This first preference classification makes immigrant visas available to those who can demonstrate their 
extraordinary ability through sustained national or international acclaim and whose achievements have 
been recognized in their field through extensive documentation. 
The Director of the Texas Service Center denied the petition, concluding that although the record 
established that the Petitioner satisfied the initial evidentiary requirements, it did not establish, as 
required, that the Beneficiary has sustained national or international acclaim and is an individual in 
the small percentage at the very top of the field. 
The Petitioner then filed a combined motion to reopen and reconsider. The Director dismissed both 
motions. The matter is now before us on appeal. 
In these proceedings, it is the Petitioner's burden to establish eligibility for the requested benefit. 
Section 291 of the Act, 8 U.S.C. § 1361. Upon review, we will dismiss the appeal. 
I. LAW 
Section 203(b )(1 )(A) of the Act makes immigrant visas available to individuals with extraordinary 
ability if: 
(i) the alien has extraordinary ability in the sciences, arts, education, business, or 
athletics which has been demonstrated by sustained national or international 
acclaim and whose achievements have been recognized in the field through 
extensive documentation, 
(ii) the alien seeks to enter the United States to continue work m the area of 
extraordinary ability, and 
(iii) the alien's entry into the United States will substantially benefit prospectively the 
United States. 
The term "extraordinary ability" refers only to those individuals in "that small percentage who have 
risen to the very top of the field of endeavor." 8 C.F.R. § 204.5(h)(2). The implementing regulation 
at 8 C.F.R. § 204.5(h)(3) sets forth a multi-part analysis. First, a petitioner can demonstrate 
international recognition of the beneficiary's achievements in the field through a one-time 
achievement (that is, a major, internationally recognized award). If that petitioner does not submit 
this evidence, then it must provide sufficient qualifying documentation that meets at least three of the 
ten criteria listed at 8 C.F.R. § 204.5(h)(3)(i)-(x) (including items such as awards, published material 
in certain media, and scholarly articles). 
Where a petitioner meets these initial evidence requirements, we then consider the totality of the 
material provided in a final merits determination and assess whether the record shows sustained 
national or international acclaim and demonstrates that the beneficiary is among the small percentage 
at the very top of the field of endeavor. See Kazarian v. USCIS, 596 F.3d 1115 (9th Cir. 2010) 
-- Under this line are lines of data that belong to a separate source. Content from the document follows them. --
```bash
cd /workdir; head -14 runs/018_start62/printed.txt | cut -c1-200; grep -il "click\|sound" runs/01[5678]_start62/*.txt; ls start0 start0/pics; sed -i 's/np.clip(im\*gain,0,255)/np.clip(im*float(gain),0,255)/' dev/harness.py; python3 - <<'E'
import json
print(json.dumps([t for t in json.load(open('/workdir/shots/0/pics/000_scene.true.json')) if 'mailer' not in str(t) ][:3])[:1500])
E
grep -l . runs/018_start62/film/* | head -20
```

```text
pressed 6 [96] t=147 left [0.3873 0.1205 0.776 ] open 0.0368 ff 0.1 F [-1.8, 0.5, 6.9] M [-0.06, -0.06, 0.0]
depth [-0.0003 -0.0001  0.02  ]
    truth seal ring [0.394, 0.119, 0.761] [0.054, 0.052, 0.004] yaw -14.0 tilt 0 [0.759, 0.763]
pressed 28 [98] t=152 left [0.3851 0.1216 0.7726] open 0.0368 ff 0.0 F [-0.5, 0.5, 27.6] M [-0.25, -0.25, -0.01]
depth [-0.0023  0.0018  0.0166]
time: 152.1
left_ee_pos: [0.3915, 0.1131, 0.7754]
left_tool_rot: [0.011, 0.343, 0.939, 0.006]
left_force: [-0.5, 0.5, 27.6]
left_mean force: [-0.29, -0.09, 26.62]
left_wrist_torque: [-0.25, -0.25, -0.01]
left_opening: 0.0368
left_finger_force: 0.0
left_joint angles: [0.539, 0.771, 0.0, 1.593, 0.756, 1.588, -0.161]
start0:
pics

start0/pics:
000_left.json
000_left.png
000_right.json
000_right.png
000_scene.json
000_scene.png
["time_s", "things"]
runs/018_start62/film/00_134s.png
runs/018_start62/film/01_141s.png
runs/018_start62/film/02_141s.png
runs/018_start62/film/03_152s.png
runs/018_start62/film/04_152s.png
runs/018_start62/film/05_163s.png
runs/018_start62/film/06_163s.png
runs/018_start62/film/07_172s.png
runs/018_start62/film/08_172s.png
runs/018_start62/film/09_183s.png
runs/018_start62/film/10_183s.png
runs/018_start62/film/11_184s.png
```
( discussing a two-part review where the documentation is first counted and then, if fulfilling the 
required number of criteria, considered in the context of a final merits determination); see also 
Visinscaia v. Beers, 4 F. Supp. 3d 126, 131-32 (D.D.C. 2013); Rijal v. USCIS, 772 F. Supp. 2d 1339 
(W.D. Wash. 2011). 
II. ANALYSIS 
The Beneficiary worked as an applications engineer forl I in India before earning a master's degree 
atl I university. The Petitioner hired him in 2014, first as a chief software architect and, since 
2018, as a chief scientist. 
The Director initially denied the petition in March 2020. The Petitioner filed its combined motion in May 
2020, and the Director dismissed both motions in August 2020. The matter on appeal before us is the 
August 2020 motion dismissal, not the March 2020 denial of the underlying petition. In the August 2020 
decision, the Director did not affirm the prior denial. Rather, the Director concluded that the motion did 
not meet the applicable requirements. Therefore, the question before us on appeal is whether the Director 
erred in dismissing the motion. Although the March 2020 denial notice is not before us, we will refer to 
portions of that decision for context. 
A. Motion to Reopen 
A motion to reopen must state the new facts to be proved in the reopened proceeding and be supported 
by affidavits or other documentary evidence. 8 C.F.R. § 103.5(a)(2). A motion that does not meet 
applicable requirements shall be dismissed. 8 C.F.R. § 103.5(a)(4). 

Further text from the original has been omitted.